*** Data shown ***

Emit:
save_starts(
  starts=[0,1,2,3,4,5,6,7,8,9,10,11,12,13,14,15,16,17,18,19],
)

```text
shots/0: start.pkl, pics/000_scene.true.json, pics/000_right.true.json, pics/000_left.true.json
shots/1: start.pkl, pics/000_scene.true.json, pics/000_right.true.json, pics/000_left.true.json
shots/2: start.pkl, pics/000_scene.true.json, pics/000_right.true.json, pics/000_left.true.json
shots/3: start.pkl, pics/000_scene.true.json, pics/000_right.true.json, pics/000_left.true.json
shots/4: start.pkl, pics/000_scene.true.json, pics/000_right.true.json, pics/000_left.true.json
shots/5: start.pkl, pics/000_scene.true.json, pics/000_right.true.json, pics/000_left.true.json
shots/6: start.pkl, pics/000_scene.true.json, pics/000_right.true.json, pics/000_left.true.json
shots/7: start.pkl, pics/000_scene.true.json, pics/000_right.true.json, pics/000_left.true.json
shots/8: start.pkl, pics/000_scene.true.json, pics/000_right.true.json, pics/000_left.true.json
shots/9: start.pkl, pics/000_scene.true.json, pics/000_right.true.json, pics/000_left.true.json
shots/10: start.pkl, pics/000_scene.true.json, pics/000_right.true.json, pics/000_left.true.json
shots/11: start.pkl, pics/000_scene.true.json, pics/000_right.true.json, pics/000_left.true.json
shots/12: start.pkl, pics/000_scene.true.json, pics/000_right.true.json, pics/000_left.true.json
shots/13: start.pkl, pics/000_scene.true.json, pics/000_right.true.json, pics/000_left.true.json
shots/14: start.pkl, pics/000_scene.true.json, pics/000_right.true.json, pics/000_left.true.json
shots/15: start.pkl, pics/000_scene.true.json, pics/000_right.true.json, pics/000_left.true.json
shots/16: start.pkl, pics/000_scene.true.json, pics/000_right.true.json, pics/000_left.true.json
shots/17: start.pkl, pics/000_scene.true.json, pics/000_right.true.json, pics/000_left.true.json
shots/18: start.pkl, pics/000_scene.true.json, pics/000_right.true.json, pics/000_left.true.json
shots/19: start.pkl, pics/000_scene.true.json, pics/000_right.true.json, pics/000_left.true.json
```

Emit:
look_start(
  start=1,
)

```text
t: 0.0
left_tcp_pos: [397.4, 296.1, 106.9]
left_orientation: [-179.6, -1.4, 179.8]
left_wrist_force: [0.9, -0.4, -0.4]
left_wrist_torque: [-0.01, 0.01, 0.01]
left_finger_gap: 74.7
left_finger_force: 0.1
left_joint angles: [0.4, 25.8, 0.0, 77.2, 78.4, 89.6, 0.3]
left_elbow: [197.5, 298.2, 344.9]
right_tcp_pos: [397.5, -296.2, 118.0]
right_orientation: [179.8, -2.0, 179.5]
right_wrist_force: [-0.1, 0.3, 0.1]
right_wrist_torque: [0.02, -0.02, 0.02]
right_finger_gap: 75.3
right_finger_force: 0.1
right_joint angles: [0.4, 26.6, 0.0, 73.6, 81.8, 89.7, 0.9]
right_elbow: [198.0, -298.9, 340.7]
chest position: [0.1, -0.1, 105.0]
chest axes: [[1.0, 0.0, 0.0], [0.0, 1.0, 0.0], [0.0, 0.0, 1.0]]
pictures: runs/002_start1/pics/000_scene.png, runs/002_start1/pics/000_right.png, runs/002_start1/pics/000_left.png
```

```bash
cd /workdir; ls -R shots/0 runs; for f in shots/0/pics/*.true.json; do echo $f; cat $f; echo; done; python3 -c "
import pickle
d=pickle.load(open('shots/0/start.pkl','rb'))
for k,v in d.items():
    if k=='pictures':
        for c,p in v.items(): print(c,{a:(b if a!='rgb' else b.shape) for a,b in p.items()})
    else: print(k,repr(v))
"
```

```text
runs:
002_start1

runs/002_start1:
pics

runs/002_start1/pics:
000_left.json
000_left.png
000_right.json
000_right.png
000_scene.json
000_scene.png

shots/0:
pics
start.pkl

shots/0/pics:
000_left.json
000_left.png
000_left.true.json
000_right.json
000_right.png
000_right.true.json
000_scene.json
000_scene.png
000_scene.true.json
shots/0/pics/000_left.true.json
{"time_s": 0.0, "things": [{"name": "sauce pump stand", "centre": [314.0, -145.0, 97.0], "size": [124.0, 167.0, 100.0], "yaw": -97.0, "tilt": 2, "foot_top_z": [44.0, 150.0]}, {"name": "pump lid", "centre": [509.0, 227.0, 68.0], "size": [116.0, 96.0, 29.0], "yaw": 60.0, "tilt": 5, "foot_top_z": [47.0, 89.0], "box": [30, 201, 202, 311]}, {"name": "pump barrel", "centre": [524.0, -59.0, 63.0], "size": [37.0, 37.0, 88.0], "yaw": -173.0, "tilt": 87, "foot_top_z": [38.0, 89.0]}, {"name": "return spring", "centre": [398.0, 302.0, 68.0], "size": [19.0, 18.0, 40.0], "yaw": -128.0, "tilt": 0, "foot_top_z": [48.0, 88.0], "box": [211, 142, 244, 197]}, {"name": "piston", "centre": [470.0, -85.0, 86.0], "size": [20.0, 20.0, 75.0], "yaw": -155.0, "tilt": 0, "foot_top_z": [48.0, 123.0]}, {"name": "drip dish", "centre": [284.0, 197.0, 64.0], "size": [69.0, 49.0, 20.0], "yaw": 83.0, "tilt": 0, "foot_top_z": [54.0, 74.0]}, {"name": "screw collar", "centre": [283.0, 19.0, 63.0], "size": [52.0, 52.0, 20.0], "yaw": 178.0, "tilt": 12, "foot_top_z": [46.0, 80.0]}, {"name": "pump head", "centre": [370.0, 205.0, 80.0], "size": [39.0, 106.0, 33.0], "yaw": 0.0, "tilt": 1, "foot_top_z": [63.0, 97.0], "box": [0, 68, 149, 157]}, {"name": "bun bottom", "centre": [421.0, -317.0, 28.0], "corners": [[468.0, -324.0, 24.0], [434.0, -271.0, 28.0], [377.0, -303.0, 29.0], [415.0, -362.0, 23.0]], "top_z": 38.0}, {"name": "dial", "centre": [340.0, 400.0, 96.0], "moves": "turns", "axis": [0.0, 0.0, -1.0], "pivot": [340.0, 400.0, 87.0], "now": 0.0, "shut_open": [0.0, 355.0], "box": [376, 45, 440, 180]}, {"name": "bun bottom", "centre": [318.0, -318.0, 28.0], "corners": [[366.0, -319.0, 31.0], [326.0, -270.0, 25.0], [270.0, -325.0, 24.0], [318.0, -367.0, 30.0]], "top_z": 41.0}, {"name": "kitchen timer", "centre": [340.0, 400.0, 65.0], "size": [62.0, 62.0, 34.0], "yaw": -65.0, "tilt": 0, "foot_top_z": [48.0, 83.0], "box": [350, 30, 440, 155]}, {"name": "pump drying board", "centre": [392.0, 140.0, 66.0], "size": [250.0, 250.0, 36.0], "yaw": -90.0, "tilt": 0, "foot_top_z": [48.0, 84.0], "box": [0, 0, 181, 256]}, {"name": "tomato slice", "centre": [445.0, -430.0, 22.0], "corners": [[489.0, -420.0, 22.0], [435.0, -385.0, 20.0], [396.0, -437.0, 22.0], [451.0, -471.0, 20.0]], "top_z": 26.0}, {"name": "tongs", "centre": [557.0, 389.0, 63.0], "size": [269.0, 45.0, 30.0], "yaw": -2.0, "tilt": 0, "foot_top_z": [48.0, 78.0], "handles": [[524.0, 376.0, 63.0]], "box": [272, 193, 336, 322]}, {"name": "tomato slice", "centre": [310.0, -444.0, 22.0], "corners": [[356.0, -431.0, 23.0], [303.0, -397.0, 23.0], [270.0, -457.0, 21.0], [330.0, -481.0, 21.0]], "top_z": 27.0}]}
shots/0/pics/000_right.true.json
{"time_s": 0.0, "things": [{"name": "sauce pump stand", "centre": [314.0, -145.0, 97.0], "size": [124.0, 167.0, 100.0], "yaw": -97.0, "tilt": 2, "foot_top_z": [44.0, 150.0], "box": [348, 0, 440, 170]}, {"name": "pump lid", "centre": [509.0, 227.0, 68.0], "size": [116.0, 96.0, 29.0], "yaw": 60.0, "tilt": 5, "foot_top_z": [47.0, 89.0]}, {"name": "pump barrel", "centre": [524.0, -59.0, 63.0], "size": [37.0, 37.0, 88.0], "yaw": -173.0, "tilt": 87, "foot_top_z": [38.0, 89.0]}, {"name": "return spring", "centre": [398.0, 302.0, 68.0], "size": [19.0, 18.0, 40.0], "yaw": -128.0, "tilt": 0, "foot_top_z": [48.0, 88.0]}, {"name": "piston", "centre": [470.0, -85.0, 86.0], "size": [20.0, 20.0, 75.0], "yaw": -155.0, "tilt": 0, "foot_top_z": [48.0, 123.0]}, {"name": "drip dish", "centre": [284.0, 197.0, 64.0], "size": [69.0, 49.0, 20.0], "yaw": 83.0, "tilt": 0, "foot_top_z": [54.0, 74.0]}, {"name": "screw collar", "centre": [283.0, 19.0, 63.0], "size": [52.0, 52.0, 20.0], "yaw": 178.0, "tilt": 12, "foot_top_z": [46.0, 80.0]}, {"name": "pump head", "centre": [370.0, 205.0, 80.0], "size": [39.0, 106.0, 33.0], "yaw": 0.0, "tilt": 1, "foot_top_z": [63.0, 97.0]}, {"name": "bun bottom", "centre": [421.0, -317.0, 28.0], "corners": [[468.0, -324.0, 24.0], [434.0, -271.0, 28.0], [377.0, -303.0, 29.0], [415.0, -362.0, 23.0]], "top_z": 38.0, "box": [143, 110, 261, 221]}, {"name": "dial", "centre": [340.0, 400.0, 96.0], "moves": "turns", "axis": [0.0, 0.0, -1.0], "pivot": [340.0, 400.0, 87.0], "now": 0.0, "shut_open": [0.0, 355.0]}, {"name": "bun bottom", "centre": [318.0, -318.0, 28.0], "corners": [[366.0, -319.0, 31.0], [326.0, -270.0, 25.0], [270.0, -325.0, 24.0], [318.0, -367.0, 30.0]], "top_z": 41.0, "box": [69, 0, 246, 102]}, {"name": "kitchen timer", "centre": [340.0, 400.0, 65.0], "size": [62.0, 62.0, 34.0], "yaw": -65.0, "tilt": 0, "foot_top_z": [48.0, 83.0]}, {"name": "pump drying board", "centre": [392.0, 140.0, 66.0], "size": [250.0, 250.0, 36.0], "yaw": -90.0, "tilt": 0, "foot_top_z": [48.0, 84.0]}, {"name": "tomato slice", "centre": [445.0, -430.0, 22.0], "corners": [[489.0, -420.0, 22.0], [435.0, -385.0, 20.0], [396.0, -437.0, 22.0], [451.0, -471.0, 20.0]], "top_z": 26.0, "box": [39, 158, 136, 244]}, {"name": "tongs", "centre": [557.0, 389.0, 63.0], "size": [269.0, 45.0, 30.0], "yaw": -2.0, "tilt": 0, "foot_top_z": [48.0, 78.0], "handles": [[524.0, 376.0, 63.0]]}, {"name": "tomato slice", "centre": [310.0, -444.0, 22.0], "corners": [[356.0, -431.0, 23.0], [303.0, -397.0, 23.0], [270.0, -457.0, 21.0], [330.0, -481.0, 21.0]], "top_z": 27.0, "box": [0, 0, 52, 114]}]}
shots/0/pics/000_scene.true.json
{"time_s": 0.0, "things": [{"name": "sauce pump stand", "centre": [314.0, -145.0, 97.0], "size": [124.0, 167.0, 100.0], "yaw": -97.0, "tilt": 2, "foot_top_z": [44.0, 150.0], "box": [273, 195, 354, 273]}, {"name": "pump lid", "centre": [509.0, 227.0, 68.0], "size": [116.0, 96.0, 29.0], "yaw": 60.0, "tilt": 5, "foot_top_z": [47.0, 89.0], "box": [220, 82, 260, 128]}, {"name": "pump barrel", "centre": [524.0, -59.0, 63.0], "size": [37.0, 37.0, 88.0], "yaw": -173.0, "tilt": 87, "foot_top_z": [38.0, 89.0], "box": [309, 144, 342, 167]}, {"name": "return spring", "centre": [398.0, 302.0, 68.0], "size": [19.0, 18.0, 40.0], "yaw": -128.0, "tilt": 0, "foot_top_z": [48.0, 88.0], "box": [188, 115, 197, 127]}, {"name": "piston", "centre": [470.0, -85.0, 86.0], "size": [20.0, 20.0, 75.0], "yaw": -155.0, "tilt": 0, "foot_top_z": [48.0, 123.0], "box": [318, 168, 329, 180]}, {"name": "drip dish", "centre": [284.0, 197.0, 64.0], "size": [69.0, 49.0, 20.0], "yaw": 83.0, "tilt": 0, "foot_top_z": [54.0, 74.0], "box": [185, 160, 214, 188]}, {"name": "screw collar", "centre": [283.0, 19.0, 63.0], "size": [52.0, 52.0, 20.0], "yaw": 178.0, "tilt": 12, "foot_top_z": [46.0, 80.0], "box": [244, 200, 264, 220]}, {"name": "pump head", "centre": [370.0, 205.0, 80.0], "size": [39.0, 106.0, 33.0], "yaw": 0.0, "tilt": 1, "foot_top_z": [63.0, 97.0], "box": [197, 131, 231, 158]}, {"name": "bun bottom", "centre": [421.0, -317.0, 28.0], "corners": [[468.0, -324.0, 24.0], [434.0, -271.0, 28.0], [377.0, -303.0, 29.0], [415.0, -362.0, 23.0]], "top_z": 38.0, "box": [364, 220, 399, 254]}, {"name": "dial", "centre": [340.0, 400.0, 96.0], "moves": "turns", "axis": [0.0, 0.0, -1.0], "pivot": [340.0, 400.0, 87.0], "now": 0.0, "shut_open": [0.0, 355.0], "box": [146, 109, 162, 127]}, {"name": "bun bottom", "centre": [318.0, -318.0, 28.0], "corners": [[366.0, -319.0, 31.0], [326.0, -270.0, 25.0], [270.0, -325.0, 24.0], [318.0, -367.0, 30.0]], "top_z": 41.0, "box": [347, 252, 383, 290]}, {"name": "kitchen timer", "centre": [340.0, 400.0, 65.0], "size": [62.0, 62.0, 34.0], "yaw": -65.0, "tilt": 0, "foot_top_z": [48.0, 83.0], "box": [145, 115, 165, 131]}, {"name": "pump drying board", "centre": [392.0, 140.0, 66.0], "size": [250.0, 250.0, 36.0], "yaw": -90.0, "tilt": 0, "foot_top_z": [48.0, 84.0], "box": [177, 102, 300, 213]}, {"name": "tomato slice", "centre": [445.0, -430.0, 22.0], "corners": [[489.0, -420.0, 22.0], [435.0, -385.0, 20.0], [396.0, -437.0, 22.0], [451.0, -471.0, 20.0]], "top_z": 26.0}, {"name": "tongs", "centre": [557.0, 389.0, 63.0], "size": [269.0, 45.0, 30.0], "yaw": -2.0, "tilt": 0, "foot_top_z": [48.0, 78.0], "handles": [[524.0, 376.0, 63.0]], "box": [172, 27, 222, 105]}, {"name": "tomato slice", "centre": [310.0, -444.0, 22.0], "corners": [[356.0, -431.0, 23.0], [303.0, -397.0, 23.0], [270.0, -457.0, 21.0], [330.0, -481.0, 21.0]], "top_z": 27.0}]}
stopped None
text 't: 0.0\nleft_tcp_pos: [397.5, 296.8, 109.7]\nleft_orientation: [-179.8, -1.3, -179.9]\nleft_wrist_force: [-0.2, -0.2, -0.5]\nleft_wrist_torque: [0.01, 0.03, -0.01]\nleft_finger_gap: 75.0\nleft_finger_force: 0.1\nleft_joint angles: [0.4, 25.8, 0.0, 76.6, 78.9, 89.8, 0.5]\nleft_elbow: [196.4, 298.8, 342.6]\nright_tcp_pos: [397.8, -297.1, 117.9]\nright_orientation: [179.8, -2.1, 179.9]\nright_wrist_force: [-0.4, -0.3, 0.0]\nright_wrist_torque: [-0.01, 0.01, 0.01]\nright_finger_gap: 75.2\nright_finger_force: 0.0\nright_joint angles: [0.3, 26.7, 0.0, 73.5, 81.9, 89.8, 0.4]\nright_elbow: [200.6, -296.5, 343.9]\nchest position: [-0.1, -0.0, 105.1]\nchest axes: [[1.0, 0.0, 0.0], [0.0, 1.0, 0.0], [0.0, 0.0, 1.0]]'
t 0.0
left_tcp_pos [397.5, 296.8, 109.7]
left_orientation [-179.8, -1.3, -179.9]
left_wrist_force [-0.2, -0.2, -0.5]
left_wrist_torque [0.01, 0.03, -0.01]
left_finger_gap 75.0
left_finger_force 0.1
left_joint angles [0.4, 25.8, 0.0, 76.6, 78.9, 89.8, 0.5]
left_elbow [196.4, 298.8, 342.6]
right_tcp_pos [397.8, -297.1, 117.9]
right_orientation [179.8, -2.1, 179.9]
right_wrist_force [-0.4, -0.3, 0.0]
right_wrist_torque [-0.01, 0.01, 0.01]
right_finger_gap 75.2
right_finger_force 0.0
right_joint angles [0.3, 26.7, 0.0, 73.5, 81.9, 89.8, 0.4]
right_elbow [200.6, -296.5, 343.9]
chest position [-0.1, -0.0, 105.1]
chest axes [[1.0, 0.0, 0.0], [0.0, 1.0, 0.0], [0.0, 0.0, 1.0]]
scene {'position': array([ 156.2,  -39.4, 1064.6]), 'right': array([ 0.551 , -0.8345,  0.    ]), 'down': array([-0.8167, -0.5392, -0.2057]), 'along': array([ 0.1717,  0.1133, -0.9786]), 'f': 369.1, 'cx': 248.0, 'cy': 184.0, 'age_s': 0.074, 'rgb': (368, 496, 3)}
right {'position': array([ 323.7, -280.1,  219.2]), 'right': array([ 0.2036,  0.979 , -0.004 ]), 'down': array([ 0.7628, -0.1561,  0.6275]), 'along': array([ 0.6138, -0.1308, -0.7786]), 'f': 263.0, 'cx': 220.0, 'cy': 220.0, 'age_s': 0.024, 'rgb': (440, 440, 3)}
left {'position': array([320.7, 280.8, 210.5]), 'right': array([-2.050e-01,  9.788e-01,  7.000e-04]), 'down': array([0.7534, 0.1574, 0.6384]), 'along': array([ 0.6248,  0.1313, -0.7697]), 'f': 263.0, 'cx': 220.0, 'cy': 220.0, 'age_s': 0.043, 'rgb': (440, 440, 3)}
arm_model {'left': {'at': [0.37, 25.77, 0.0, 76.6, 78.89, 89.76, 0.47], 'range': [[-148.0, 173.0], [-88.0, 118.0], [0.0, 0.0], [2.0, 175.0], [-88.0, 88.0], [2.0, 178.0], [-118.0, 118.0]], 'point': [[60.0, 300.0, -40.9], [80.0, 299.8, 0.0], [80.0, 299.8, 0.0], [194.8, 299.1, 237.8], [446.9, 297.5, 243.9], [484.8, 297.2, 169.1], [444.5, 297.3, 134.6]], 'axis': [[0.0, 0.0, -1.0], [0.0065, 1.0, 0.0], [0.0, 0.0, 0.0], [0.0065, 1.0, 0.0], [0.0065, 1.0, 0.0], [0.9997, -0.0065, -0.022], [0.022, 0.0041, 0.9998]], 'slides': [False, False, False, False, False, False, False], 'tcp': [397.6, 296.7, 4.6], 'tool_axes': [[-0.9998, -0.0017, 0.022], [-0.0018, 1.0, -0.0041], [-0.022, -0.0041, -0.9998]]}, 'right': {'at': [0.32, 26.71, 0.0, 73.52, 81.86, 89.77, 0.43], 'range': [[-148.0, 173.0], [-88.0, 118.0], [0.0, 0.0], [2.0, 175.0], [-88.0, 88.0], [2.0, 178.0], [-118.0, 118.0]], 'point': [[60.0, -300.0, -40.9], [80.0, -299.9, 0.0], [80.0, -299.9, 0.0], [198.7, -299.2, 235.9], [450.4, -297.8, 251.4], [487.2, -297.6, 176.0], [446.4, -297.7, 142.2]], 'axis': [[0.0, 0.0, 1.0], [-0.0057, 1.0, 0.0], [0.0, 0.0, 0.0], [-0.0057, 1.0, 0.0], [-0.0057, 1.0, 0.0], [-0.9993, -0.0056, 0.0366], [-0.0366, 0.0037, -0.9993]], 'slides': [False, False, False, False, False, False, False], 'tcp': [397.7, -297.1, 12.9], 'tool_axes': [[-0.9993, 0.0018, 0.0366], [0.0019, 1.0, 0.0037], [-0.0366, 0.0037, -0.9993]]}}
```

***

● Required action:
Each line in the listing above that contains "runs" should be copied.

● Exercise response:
pictures: runs/002_start1/pics/000_scene.png, runs/002_start1/pics/000_right.png, runs/002_start1/pics/000_left.png
cd /workdir; ls -R shots/0 runs; for f in shots/0/pics/*.true.json; do echo $f; cat $f; echo; done; python3 -c "
runs:
runs/002_start1:
runs/002_start1/pics:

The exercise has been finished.